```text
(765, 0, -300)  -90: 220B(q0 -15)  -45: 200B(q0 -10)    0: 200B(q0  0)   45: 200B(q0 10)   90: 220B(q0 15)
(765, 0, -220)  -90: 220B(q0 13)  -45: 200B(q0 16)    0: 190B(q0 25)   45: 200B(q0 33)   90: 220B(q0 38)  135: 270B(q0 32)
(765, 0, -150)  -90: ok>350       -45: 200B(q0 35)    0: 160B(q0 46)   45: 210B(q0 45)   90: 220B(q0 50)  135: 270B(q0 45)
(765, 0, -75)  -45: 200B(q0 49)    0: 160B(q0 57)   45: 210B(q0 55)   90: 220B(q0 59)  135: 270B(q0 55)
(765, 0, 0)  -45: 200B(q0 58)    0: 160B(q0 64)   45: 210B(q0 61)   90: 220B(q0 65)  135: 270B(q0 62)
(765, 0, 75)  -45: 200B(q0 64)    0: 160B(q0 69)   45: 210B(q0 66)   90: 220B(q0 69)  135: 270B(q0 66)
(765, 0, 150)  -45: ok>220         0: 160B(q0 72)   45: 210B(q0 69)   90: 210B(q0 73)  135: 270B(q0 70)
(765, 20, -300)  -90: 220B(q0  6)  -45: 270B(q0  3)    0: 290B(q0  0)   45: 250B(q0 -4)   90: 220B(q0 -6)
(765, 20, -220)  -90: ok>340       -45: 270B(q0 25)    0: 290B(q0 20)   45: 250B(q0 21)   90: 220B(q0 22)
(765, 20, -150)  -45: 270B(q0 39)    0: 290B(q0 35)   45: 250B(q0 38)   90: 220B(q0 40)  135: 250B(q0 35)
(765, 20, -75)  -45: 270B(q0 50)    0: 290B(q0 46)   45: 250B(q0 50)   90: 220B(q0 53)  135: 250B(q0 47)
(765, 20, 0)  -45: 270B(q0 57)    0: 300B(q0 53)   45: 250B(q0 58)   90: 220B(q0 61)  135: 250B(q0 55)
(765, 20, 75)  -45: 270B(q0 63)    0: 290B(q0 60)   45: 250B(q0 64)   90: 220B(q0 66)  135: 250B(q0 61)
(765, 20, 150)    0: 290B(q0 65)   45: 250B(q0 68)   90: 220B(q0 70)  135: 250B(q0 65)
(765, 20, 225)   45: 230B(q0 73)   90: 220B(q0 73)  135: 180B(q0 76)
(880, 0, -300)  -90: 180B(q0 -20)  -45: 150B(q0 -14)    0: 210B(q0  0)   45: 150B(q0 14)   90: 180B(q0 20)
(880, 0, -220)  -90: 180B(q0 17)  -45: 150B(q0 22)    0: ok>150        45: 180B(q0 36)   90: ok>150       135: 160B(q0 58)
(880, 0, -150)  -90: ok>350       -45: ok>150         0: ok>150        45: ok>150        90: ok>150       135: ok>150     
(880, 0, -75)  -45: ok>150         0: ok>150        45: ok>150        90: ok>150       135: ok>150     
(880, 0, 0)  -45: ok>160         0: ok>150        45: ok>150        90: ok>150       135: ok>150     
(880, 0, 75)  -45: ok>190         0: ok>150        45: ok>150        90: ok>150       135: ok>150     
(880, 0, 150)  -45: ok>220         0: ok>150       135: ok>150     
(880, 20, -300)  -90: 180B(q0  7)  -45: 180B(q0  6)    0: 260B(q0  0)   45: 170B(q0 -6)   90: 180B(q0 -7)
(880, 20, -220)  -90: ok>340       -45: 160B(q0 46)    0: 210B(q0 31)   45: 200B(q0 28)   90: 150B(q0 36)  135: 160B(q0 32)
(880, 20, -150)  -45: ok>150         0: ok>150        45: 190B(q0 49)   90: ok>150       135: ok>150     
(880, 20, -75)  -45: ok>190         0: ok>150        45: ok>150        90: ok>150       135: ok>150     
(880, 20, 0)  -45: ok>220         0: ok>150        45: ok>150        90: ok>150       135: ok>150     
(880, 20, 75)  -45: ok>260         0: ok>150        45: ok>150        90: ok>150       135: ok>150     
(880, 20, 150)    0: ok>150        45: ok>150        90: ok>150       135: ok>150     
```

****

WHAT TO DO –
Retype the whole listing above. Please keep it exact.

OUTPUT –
```text
(765, 0, -300)  -90: 220B(q0 -15)  -45: 200B(q0 -10)    0: 200B(q0  0)   45: 200B(q0 10)   90: 220B(q0 15)
(765, 0, -220)  -90: 220B(q0 13)  -45: 200B(q0 16)    0: 190B(q0 25)   45: 200B(q0 33)   90: 220B(q0 38)  135: 270B(q0 32)
(765, 0, -150)  -90: ok>350       -45: 200B(q0 35)    0: 160B(q0 46)   45: 210B(q0 45)   90: 220B(q0 50)  135: 270B(q0 45)
(765, 0, -75)  -45: 200B(q0 49)    0: 160B(q0 57)   45: 210B(q0 55)   90: 220B(q0 59)  135: 270B(q0 55)
(765, 0, 0)  -45: 200B(q0 58)    0: 160B(q0 64)   45: 210B(q0 61)   90: 220B(q0 65)  135: 270B(q0 62)
(765, 0, 75)  -45: 200B(q0 64)    0: 160B(q0 69)   45: 210B(q0 66)   90: 220B(q0 69)  135: 270B(q0 66)
(765, 0, 150)  -45: ok>220         0: 160B(q0 72)   45: 210B(q0 69)   90: 210B(q0 73)  135: 270B(q0 70)
(765, 20, -300)  -90: 220B(q0  6)  -45: 270B(q0  3)    0: 290B(q0  0)   45: 250B(q0 -4)   90: 220B(q0 -6)
(765, 20, -220)  -90: ok>340       -45: 270B(q0 25)    0: 290B(q0 20)   45: 250B(q0 21)   90: 220B(q0 22)
(765, 20, -150)  -45: 270B(q0 39)    0: 290B(q0 35)   45: 250B(q0 38)   90: 220B(q0 40)  135: 250B(q0 35)
(765, 20, -75)  -45: 270B(q0 50)    0: 290B(q0 46)   45: 250B(q0 50)   90: 220B(q0 53)  135: 250B(q0 47)
(765, 20, 0)  -45: 270B(q0 57)    0: 300B(q0 53)   45: 250B(q0 58)   90: 220B(q0 61)  135: 250B(q0 55)
(765, 20, 75)  -45: 270B(q0 63)    0: 290B(q0 60)   45: 250B(q0 64)   90: 220B(q0 66)  135: 250B(q0 61)
(765, 20, 150)    0: 290B(q0 65)   45: 250B(q0 68)   90: 220B(q0 70)  135: 250B(q0 65)
(765, 20, 225)   45: 230B(q0 73)   90: 220B(q0 73)  135: 180B(q0 76)
(880, 0, -300)  -90: 180B(q0 -20)  -45: 150B(q0 -14)    0: 210B(q0  0)   45: 150B(q0 14)   90: 180B(q0 20)
(880, 0, -220)  -90: 180B(q0 17)  -45: 150B(q0 22)    0: ok>150        45: 180B(q0 36)   90: ok>150       135: 160B(q0 58)
(880, 0, -150)  -90: ok>350       -45: ok>150         0: ok>150        45: ok>150        90: ok>150       135: ok>150     
(880, 0, -75)  -45: ok>150         0: ok>150        45: ok>150        90: ok>150       135: ok>150     
(880, 0, 0)  -45: ok>160         0: ok>150        45: ok>150        90: ok>150       135: ok>150     
(880, 0, 75)  -45: ok>190         0: ok>150        45: ok>150        90: ok>150       135: ok>150     
(880, 0, 150)  -45: ok>220         0: ok>150       135: ok>150     
(880, 20, -300)  -90: 180B(q0  7)  -45: 180B(q0  6)    0: 260B(q0  0)   45: 170B(q0 -6)   90: 180B(q0 -7)
(880, 20, -220)  -90: ok>340       -45: 160B(q0 46)    0: 210B(q0 31)   45: 200B(q0 28)   90: 150B(q0 36)  135: 160B(q0 32)
(880, 20, -150)  -45: ok>150         0: ok>150        45: 190B(q0 49)   90: ok>150       135: ok>150     
(880, 20, -75)  -45: ok>190         0: ok>150        45: ok>150        90: ok>150       135: ok>150     
(880, 20, 0)  -45: ok>220         0: ok>150        45: ok>150        90: ok>150       135: ok>150     
(880, 20, 75)  -45: ok>260         0: ok>150        45: ok>150        90: ok>150       135: ok>150     
(880, 20, 150)    0: ok>150        45: ok>150        90: ok>150       135: ok>150     
```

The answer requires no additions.